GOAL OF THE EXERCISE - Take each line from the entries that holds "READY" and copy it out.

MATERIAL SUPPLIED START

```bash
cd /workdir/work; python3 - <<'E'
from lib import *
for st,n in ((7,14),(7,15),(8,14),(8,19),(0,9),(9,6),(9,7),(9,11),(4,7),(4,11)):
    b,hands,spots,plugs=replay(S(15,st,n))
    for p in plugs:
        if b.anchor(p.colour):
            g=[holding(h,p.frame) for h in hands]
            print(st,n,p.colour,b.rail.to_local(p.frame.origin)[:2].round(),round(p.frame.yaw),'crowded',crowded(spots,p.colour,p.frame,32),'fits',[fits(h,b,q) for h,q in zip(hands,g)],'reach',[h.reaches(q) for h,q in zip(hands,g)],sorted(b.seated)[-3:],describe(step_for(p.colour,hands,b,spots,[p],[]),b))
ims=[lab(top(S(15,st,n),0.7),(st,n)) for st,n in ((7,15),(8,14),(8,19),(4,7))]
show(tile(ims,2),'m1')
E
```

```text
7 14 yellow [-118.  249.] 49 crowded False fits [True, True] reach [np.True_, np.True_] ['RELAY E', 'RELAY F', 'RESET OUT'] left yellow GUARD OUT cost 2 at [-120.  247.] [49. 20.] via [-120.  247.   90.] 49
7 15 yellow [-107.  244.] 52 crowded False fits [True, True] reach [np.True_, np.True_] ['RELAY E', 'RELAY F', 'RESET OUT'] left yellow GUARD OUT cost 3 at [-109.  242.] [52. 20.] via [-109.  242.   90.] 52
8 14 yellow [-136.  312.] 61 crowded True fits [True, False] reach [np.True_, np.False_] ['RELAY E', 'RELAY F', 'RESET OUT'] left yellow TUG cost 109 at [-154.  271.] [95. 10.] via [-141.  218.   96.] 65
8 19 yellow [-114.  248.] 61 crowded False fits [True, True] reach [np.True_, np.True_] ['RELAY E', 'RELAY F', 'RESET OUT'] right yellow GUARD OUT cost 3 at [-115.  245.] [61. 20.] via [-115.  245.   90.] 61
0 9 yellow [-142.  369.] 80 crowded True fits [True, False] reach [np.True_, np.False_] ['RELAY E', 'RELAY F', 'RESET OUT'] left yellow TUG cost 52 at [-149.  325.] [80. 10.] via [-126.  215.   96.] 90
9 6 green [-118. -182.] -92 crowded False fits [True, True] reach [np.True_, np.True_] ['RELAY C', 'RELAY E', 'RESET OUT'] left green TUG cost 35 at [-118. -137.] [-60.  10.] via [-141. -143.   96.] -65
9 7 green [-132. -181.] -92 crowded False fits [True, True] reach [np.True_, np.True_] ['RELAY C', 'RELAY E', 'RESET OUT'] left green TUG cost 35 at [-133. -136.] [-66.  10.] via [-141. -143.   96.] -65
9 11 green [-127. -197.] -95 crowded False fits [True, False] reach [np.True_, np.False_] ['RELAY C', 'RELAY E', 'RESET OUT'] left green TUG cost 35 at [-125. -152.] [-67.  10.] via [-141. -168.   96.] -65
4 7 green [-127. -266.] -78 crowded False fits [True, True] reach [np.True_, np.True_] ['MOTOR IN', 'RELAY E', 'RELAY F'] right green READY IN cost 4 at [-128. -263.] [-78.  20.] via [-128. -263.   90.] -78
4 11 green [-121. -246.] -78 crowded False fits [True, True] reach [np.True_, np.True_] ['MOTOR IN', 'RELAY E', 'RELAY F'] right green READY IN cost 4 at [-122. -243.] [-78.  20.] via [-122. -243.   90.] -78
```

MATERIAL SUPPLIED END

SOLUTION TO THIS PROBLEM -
4 7 green [-127. -266.] -78 crowded False fits [True, True] reach [np.True_, np.True_] ['MOTOR IN', 'RELAY E', 'RELAY F'] right green READY IN cost 4 at [-128. -263.] [-78.  20.] via [-128. -263.   90.] -78
4 11 green [-121. -246.] -78 crowded False fits [True, True] reach [np.True_, np.True_] ['MOTOR IN', 'RELAY E', 'RELAY F'] right green READY IN cost 4 at [-122. -243.] [-78.  20.] via [-122. -243.   90.] -78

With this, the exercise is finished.